The opening track “Beast of Pray” unhinges you from whatever you might be hinged to. Super slow-motion vocals cross the soundscape like walking waist-deep through mud. A ringing echo and deep winds create this cloud of grey emotions that seems to pull you uncontrollably closer to the disturbing sensations of the vocals. No lyrics are audible and no melodies will stick in your memory by the end of this trip, but you’ll have to take a minute to shake the cobwebs from your head.

You’ll find most of the songs on this album to be like looking at a cable TV that has lost signal, the equivalent of watching the grey-scale pixels shivering violently and inharmoniously on the screen while a hiss rings out and creates a rough and cold blanket of white noise. In “Paradise (Access Denied)” and “Blood Room,” you get sounds that your imagination might connect with a thousand locusts flying through the sky, or a boiler room hissing and pissing air. Throughout all this, you try not to focus too much on these peculiar sounds and turn away from the details, but in doing so you let your guard down and the energy rolls into your mind like an ocean fog.

“Excelsior” has you feeling like you’re slowly sinking into the deepest part of the ocean as you look up to the rippled sky and see people watching as you slip away. As they finally fade to black, you are awake, still conscious, but falling deeper into a hole that is only as dark as your inner demons. The lack of a distinguished cut between tracks creates a sort of emotional time warp. Necromishka have found the motherboard to their emotions, and seem to use that knowledge to create triggers that highjack our emotional circuits. It is impossible to listen to their music without feeling something.

As the fog rolls on, you become unsure if it is filling you up, or emptying you out.

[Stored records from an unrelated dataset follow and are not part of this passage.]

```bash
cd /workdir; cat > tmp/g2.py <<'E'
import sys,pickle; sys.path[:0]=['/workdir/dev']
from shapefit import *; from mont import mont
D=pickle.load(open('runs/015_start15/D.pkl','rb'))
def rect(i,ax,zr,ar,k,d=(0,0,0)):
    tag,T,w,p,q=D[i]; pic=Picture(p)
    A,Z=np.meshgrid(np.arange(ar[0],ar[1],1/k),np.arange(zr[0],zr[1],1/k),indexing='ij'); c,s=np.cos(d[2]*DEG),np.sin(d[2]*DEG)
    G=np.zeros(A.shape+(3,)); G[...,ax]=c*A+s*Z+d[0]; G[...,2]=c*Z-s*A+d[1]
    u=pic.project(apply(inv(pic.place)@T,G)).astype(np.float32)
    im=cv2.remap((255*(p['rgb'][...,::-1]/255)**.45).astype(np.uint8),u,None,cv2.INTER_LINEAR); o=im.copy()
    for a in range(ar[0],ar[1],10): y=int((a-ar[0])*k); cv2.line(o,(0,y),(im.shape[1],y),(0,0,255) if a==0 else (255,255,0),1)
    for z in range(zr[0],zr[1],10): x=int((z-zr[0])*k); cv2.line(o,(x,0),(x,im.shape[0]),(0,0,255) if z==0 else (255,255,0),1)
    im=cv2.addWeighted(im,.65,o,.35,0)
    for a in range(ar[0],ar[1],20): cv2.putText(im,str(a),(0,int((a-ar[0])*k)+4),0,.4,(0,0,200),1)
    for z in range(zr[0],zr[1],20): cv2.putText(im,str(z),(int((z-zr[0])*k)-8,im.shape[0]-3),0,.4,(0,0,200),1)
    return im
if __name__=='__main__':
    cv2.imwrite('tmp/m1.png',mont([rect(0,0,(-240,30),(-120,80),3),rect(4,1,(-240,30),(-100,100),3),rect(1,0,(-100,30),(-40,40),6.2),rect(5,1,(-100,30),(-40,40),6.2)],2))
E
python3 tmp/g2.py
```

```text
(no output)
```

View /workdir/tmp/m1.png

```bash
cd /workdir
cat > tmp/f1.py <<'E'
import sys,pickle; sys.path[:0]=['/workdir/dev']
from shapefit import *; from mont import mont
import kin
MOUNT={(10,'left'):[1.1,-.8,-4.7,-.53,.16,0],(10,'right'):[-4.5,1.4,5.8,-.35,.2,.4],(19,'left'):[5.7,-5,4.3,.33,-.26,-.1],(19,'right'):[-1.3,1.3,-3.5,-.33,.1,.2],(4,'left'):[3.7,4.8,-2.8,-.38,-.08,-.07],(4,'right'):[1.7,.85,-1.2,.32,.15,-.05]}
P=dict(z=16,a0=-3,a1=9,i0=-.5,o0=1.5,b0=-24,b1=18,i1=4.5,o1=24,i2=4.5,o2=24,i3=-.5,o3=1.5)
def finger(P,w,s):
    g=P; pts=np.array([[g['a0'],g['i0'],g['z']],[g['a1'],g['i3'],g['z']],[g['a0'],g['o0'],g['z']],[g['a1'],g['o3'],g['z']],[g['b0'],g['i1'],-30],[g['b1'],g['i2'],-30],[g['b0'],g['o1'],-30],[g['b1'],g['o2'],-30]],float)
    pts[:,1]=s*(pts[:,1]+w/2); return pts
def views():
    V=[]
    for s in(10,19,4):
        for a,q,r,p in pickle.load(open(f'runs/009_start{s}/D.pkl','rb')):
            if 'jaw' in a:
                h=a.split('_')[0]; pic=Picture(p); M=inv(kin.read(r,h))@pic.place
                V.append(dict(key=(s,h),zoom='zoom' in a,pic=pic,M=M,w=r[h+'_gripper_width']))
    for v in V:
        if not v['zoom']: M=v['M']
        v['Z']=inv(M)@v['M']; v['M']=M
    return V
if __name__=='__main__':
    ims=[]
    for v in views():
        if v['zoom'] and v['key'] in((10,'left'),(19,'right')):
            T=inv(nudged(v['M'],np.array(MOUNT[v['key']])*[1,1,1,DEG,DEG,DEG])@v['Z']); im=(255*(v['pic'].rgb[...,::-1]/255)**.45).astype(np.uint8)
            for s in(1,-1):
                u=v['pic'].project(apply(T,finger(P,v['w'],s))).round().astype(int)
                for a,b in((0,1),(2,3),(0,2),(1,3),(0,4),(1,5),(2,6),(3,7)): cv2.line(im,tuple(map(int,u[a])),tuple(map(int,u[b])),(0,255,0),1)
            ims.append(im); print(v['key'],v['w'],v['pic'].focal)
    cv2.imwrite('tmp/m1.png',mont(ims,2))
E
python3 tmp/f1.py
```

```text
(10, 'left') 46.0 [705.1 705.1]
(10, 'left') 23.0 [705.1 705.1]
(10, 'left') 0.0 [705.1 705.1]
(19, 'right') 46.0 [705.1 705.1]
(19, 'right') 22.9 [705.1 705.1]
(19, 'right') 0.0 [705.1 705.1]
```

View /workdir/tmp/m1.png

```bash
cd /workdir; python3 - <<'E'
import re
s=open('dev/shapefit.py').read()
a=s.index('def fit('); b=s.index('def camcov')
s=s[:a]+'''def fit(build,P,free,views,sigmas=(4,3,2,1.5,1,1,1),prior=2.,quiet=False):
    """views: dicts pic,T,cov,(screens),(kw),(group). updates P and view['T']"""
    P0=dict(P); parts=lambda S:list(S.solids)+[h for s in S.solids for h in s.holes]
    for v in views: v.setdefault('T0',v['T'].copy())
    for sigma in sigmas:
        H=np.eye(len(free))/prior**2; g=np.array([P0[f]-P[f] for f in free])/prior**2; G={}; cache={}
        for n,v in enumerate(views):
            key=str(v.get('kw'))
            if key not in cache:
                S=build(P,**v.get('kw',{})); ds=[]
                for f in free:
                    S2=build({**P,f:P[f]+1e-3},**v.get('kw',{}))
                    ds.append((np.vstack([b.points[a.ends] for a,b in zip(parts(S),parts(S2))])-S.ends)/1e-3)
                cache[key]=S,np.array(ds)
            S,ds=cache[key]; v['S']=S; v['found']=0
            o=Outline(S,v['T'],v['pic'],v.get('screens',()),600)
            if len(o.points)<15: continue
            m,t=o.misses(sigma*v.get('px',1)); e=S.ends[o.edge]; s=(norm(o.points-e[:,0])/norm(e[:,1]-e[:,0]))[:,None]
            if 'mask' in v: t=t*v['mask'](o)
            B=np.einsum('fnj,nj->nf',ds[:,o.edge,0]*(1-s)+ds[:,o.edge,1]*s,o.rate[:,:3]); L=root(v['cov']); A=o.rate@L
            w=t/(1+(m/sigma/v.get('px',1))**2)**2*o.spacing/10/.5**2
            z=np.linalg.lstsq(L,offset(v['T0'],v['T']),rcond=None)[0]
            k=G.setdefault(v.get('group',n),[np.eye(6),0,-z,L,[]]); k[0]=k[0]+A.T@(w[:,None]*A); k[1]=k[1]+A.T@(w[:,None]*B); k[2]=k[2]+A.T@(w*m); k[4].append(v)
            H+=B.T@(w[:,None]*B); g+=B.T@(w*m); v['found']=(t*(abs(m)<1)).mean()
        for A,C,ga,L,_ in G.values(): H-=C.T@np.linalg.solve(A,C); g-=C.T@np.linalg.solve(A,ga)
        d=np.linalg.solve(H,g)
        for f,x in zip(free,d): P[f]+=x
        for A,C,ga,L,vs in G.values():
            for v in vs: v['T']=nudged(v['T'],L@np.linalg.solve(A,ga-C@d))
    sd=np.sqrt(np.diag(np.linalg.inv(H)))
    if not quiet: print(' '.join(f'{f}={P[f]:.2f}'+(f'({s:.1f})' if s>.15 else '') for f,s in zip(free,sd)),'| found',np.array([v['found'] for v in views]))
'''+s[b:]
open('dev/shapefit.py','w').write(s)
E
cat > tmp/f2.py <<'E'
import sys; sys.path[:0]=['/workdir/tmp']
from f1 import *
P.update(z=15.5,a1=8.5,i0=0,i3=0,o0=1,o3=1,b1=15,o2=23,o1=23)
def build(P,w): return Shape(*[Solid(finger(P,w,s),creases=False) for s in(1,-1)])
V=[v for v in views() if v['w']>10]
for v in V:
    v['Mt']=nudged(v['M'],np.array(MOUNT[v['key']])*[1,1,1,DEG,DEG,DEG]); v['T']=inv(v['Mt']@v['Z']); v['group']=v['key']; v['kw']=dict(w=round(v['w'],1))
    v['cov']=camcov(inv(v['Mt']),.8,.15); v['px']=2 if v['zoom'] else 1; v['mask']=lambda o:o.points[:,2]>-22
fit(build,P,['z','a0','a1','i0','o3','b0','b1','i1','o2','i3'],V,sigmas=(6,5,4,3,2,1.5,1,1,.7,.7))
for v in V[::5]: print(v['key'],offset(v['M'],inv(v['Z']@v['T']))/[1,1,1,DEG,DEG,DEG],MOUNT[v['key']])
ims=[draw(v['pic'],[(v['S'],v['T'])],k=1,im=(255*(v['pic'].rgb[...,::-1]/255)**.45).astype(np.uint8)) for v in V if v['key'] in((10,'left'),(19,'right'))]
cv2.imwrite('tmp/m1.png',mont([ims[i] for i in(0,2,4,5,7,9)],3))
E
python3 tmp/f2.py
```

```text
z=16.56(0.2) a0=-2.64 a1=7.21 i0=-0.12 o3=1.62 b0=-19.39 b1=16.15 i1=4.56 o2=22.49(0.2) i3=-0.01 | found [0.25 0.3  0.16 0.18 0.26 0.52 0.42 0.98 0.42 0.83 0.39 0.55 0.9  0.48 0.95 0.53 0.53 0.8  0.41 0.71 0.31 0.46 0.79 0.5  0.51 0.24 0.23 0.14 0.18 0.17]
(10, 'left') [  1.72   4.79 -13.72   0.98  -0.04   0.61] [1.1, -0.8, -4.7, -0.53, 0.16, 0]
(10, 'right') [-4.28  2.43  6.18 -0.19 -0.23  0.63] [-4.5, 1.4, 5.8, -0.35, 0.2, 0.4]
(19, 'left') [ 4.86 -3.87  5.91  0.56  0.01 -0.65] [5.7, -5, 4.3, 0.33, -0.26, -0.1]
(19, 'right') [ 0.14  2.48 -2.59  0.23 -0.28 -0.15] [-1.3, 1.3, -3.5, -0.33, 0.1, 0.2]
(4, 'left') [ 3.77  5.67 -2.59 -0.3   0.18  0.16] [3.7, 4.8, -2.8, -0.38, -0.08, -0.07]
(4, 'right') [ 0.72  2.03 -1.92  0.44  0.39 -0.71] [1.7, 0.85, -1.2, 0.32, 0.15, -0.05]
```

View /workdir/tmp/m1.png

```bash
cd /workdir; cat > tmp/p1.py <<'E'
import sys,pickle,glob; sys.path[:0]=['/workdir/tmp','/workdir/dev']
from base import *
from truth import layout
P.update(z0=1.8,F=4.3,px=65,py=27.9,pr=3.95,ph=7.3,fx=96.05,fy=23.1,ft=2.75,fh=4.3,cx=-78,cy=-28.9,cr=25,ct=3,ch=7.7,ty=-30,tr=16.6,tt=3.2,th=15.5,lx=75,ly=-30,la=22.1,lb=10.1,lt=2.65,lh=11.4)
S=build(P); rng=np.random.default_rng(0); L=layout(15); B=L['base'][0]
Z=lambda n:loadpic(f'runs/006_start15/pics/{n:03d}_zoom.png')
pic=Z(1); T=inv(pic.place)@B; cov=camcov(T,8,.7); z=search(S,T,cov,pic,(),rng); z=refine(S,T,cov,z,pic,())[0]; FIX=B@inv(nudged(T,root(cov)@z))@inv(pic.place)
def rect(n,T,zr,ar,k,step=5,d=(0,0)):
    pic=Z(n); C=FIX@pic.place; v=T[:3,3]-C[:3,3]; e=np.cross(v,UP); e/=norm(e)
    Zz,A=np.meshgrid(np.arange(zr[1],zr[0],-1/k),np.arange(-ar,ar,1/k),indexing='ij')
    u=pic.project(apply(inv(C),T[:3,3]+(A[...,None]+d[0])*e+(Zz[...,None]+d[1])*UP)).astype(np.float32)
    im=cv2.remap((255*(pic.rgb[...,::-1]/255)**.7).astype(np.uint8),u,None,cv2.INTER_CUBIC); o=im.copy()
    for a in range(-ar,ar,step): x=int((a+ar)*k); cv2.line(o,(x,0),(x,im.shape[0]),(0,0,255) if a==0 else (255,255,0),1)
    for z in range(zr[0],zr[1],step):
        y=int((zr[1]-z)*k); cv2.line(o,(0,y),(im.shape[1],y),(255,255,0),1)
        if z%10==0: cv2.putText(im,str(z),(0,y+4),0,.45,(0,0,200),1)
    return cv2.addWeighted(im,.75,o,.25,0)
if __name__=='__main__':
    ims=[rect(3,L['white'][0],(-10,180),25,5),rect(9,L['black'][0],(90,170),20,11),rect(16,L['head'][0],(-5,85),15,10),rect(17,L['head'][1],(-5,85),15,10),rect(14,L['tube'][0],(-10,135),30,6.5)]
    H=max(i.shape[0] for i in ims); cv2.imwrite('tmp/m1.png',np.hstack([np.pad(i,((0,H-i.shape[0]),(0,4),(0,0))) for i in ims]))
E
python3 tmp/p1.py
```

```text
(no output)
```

One way or another, there is a definite shift in the inner workings of your system. The track “Evil” is one of my favourites on the album. The acoustic guitar and vocals phase in then away from each other to create a modulating march of eeriness. It is washy and almost disorienting. Whereas you would hope for a bit of space between you and this entity, the closing track of the album is adequately named: “There Is No Space Between Us.” This further cements the intrusive nature of this album in regards to your psyche. Great job by Necromishka on orchestrating such a trip. Regardless of taste or genre, this album makes you feel something, and that counts for a whole lot.

Written by Ben Cornel
*edited by Kate Erickson

About Ben Cornel 62 Articles
Ben Cornel (no relation to Chris) is one of many long haired, and seemingly faceless people that could be found in the band MOOCH and The Osmosis Jones Band. The guitarist-singer is rooted in the vibes of the 60’s and 70’s that echo through the musical world to this day. His goal as a review writer, more than anything, is to get people off of their asses and out to shows (including his own). Ben is a graduate from the Liberal Arts program at John Abbott College in Montreal; where his music trip really kicked in. Some say he is still tripping heavy to this day. Considering this blurb was written by himself in the third person, I’d say so too.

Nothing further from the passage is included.